The future of a decarbonised ammonia production is seen as the alignment of the intermittent production of renewable energy, energy demands and ammonia process features. The current Haber-Bosch ammonia synthesis process can indeed be altered to enable green and sustainable ammonia production primarily being driven by renewable electricity. However, this will require to enhance current commercial Haber-Bosch (H-B) process flexibility with modifications to redefine the conventional H–B process with a new optimised control.
The technical feasibility of green-ammonia (gNH3) process had been widely discussed and analysed focusing on its energy efficiency, the development of small-scale, distributed, modularised processes that can be turned into a commercially attractive solution aligned to the geographically isolated and intermittent renewable energy sources.

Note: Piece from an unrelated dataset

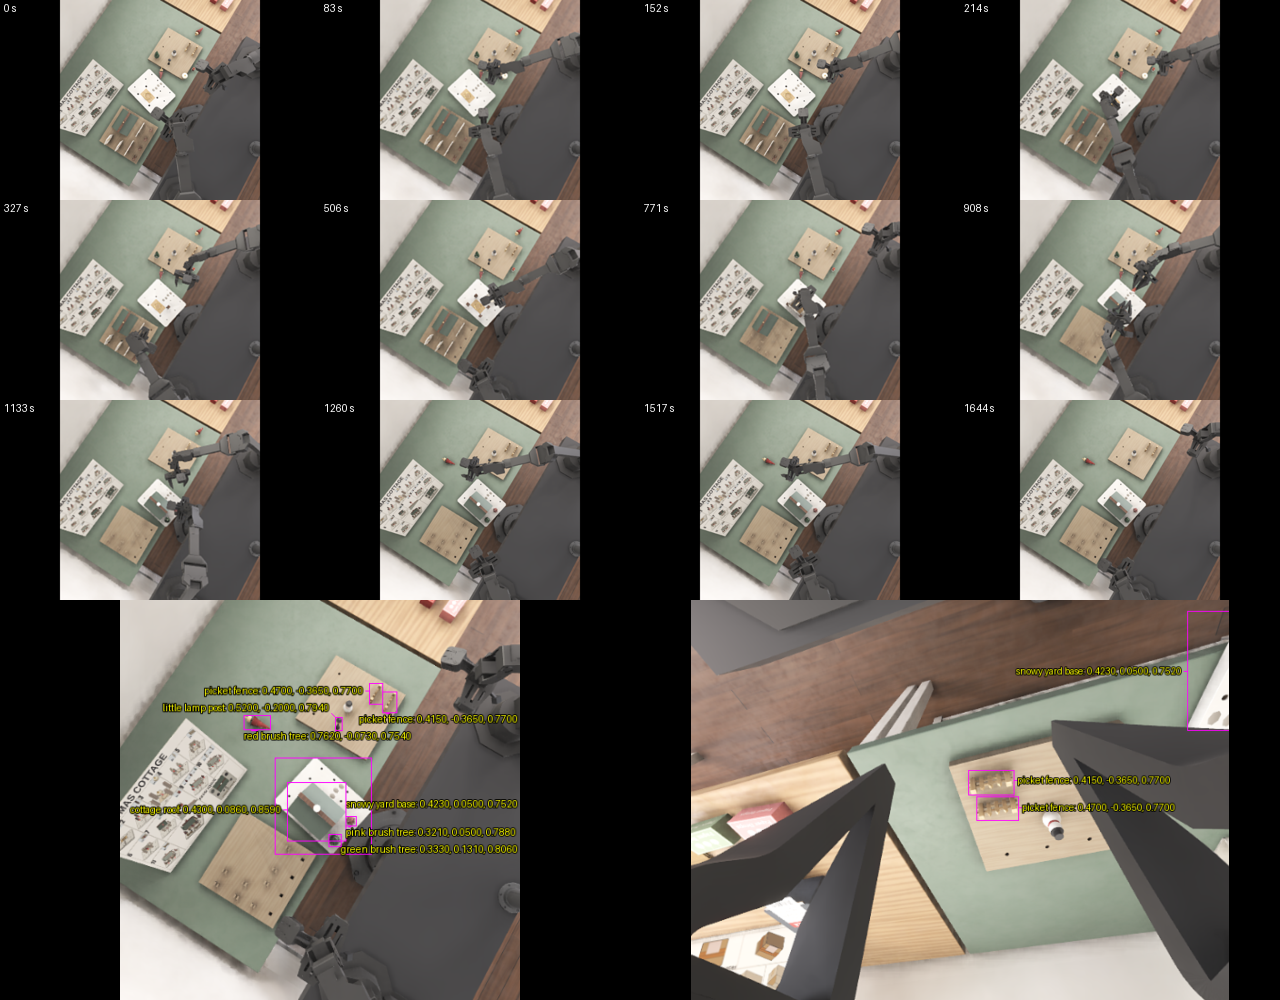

In this paper, we focus on dynamic behaviour of gNH3 synthesis that is seen as a key enabler for successful fast deployment of gNH3, and plays a paramount role to alter the current Haber-Bosch ammonia synthesis process. A typical conventional, “rigid”, ammonia synthesis at 60 metric tonnes per day (MTPD) is compared with a Casale’s optimised gNH3 process of the same capacity – called “flex-gNH3” – where a flexible ammonia synthesis loop operating with Clariant’s Amomax catalyst is combined with an optimised hydrogen storage to achieve lower levelized cost of green ammonia (LCOgA). The authors share the results of the dynamic modelling achieved using Casale’s gNH3 Dynamic Model – a dedicated tool that combines the features of ammonia synthesis loop with renewable electricity profile, dynamic performance of hydrogen and nitrogen generation and type and capacity of hydrogen storage. Pre-sizing of the “flex-gNH3” process is done with Casale’s gNH3 Optimiser, a tool that can serve customers with a tailored – to the customer’s renewable electricity profile – “flex-gNH3” process scheme, resulting in lowest LCOgA and highest electricity utilisation.
Four real and specific scenarios of renewable electricity production profiles of wind, solar and solar-wind mix were used to calculate the economic value of the new gNH3 process at an average electricity price of US$40/MWh. The dynamic analysis employs a peak backup power of 500 kW for the maximum backup time of 10 hr and a fruition factor of the power profile. We demonstrate that the “flex-gNH3” process enables process load ramps at ±100%/h that is combined and illustrated in the dynamic profiles of the hydrogen storage, the loop load and the power utilisation. When realised, the gNH3 allows achieving the LCOgA reduction by 35% (on average) at the minimum and maximum load at 10 and 110% accordingly. Moreover, the flex-gNH3 process incorporate a patented plantwide control philosophy that combines the process profitability and the plant safety suited for a variety of plant scales of production, location, nature and price of renewable electricity production profiles.
Authors present the arguments that such novel flex-gNH3 process will open the door to flexible and innovative deployment of Low-Carbon Ammonia Production worldwide.